We'll notice that H(P) - the entropy of the real-world distribution - does not depend on the model at all. Therefore, optimizing cross-entropy is equivalent to optimizing the KL divergence. I wrote about concrete uses of cross-entropy as a loss function in previous posts:

That said, the KL divergence is also sometimes useful more directly; for example in the evidence lower bound used for Variational autoencoders.

Relation to Maximum Likelihood Estimation

There's an interesting relation between the concepts discussed in this post and Maximum Likelihood Estimation.

Suppose we have a true probability distribution P, and a parameterized model that predicts the probability distribution Q_\theta. \theta stands for all the parameters of our model (e.g. all the weights of a deep learning network).

The likelihood of observing a set of samples x_1\cdots x_n drawn from P is:

\[L=\prod ^{n}_{i=1}P(x_i)\]

However, we don't really know P; what we do know is Q_\theta, so we can calculate:

\[L(\theta)=\prod ^{n}_{i=1}Q_\theta(x_i)\]

The idea is to find an optimal set of parameters \widehat{\theta} such that this likelihood is maximized; in other words:

\[\widehat{\theta}=\underset{\theta}{argmax}\ L(\theta)=\underset{\theta}{argmax}\ \prod ^{n}_{i=1}Q_\theta(x_i)\]

Working with products is inconvenient, however, so a logarithm is used instead to convert a product to a sum (since log(f(x)) is a monotonically increasing function, maximizing it is akin to maximizing f(x) itself):

\[\widehat{\theta}=\underset{\theta}{argmax}\ \log L(\theta)=\underset{\theta}{argmax}\ \sum ^{n}_{i=1}\log Q_\theta(x_i)\]

This is the maximal log-likelihood.

Now a clever statistical trick is employed; first, we multiply the function we're maximizing by the constant \frac{1}{n} - this doesn't affect the maxima, of course:

\[\widehat{\theta}=\underset{\theta}{argmax}\ \frac{1}{n}\sum ^{n}_{i=1}\log Q_\theta(x_i)\]

The function inside the argmax is now the average across n samples obtained from the true probability distribution P. The Law of Large numbers states that with a large enough n, this average converges to the expected value of drawing from this distribution:

\[\widehat{\theta}=\underset{\theta}{argmax}\ \sum ^{n}_{i=1}P(x_i)\log Q_\theta(x_i)\]

This should start looking familiar; all that's left is to negate the sum and minimize the negative instead:

\[\widehat{\theta}=\underset{\theta}{argmin}\ -\sum ^{n}_{i=1}P(x_i)\log Q_\theta(x_i)\]

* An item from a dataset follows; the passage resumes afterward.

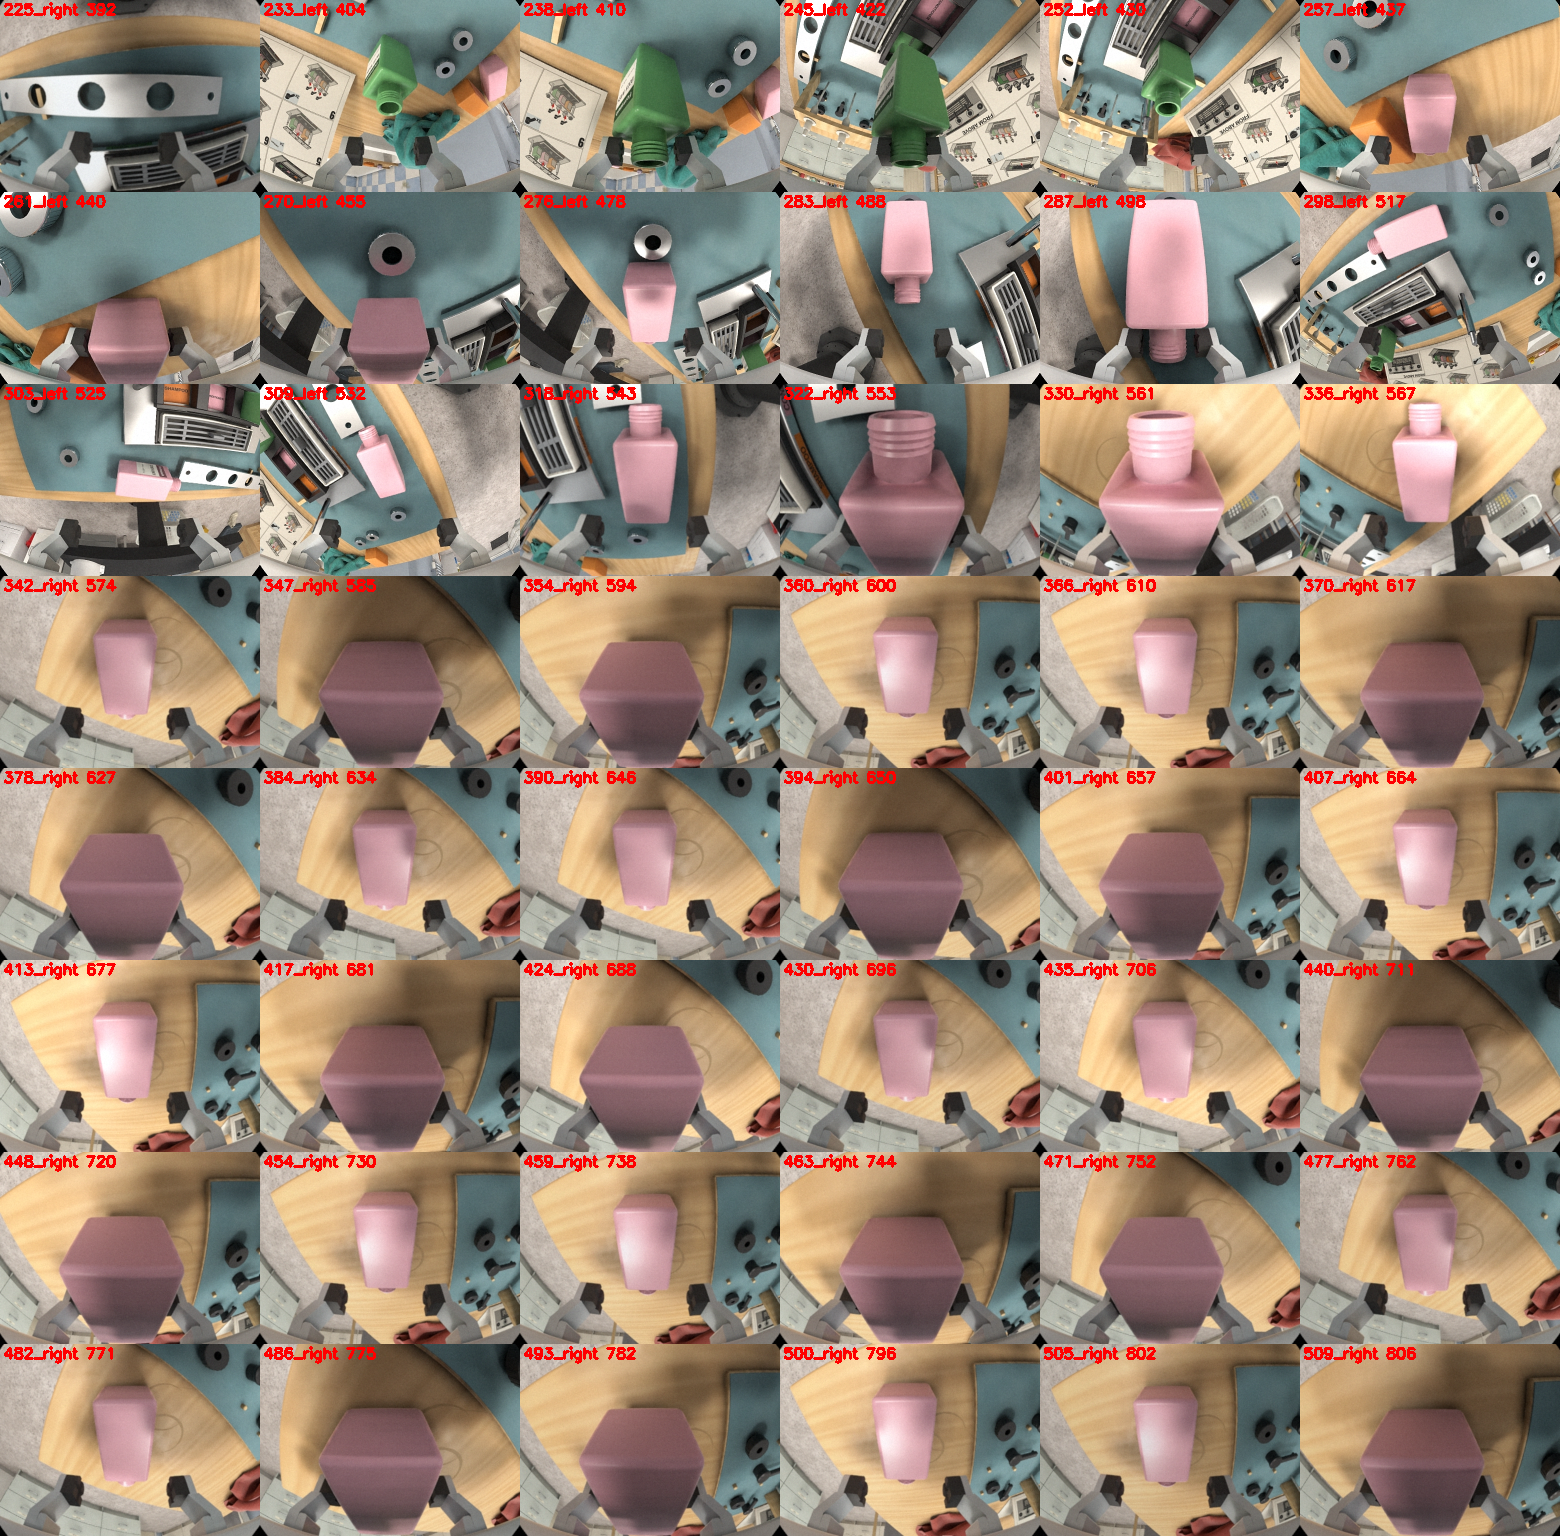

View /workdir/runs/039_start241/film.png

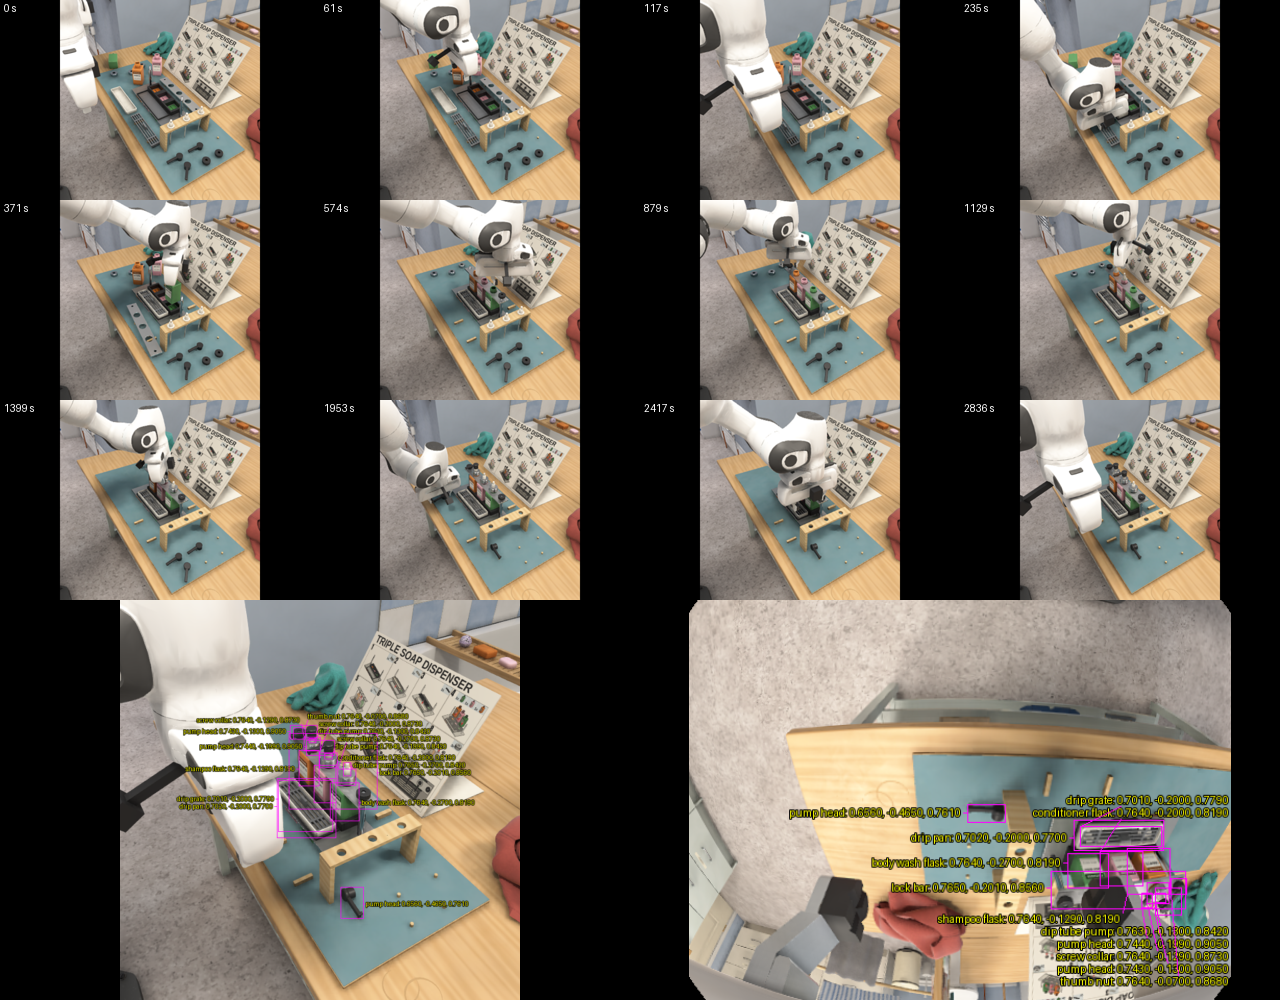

The function we're now minimizing is the cross-entropy between P and Q_\theta. We've shown that maximum likelihood estimation is equivalent to minimizing the cross-entropy between the true and and predicted data distributions.


[1]This can be proven by taking the limit \lim_{p\to 0} p \log p and using L'Hopital's rule to show that it goes to 0.